Warfield, a Black man, was 52 years old, had been healthy, and had no family history of kidney disease. As his condition worsened and he worked his way through treatment options, he experienced a form of racism without knowing it: a math equation that counted his race when it estimated his kidney function.

That equation, called the estimated glomerular filtration rate or eGFR, is an important variable that helps dictate the course of treatment for an estimated 37 million people with kidney disease across the country. The eGFR equation estimates how well a person’s kidneys are filtering blood, taking into account a person’s age, gender, and levels of creatinine, a waste product naturally made by people’s bodies that is cleared out through the kidneys. But it has long involved a controversial variable: race.

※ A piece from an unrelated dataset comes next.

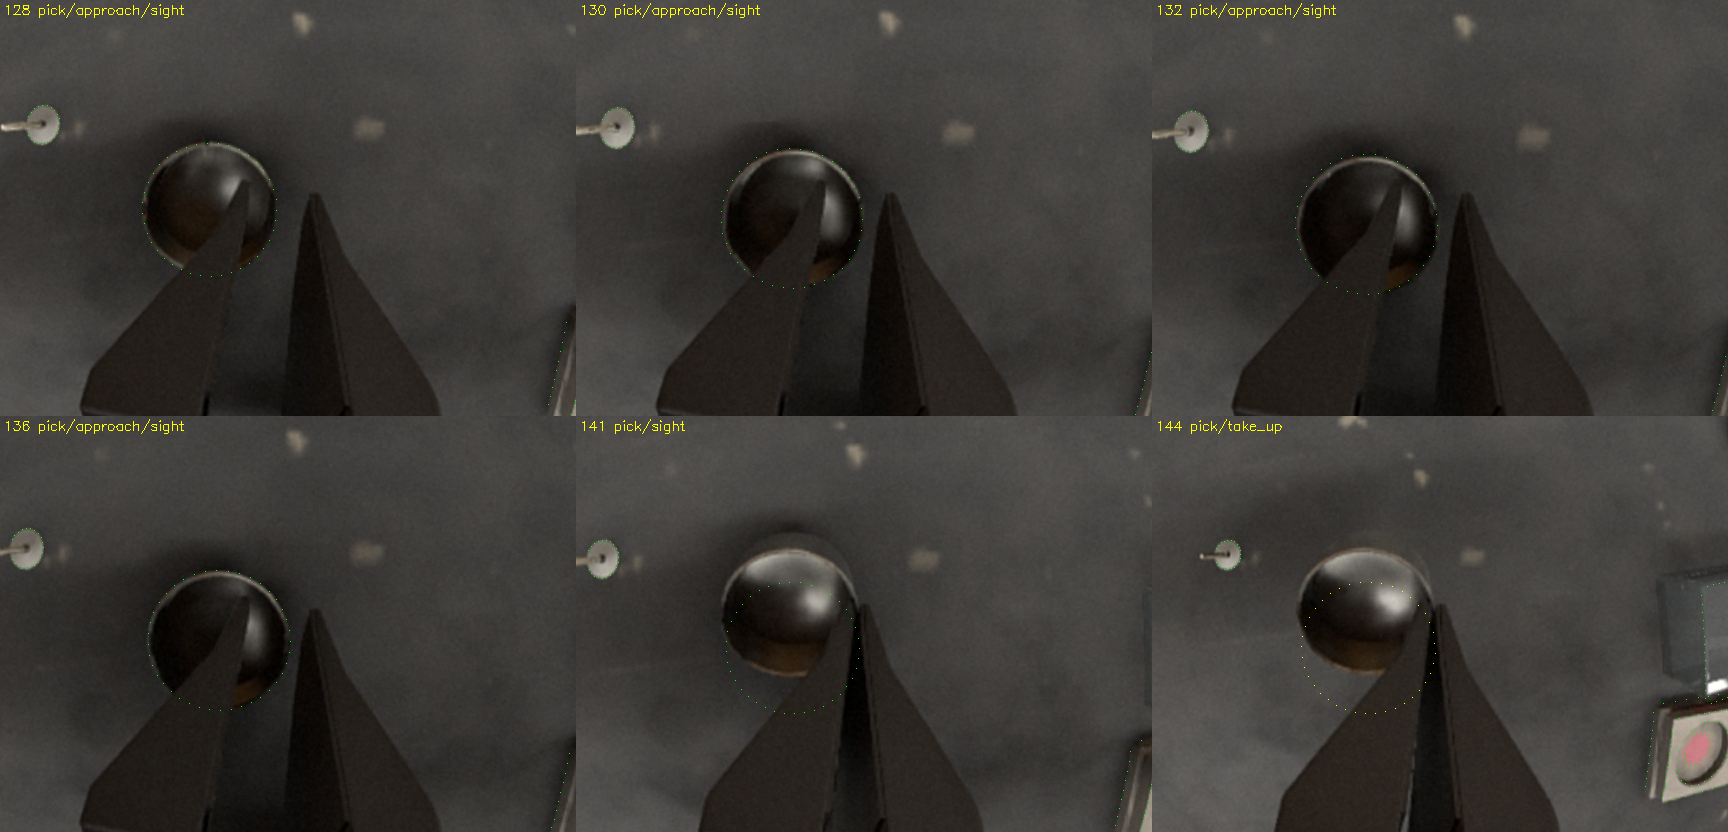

If a person self-identifies as Black, the equation adjusts their score, increasing it. No other races are counted in the equation. As a result, Black people have higher eGFR scores than people of other races. Those scores, which estimate how well kidneys are functioning, influence doctors’ treatment recommendations. The lower the score, the more likely a patient is to begin dialysis or even to receive a kidney transplant. 

As the disparities facing Black people with kidney disease became more widely studied, the race-based eGFR has been increasingly challenged by nephrologists, high-profile kidney disease organizations, and, crucially, medical students who questioned their educators about the biological basis for differentiating between Black and non-Black people.

Warfield has been advocating for other people with kidney disease since he received a transplant in 2015. He joined a multi-organization task force spearheaded by the National Kidney Foundation in 2020. The task force spent months diving into the issue, challenging the inclusion of race in the eGFR, and ultimately initiated two new equations for estimating kidney function.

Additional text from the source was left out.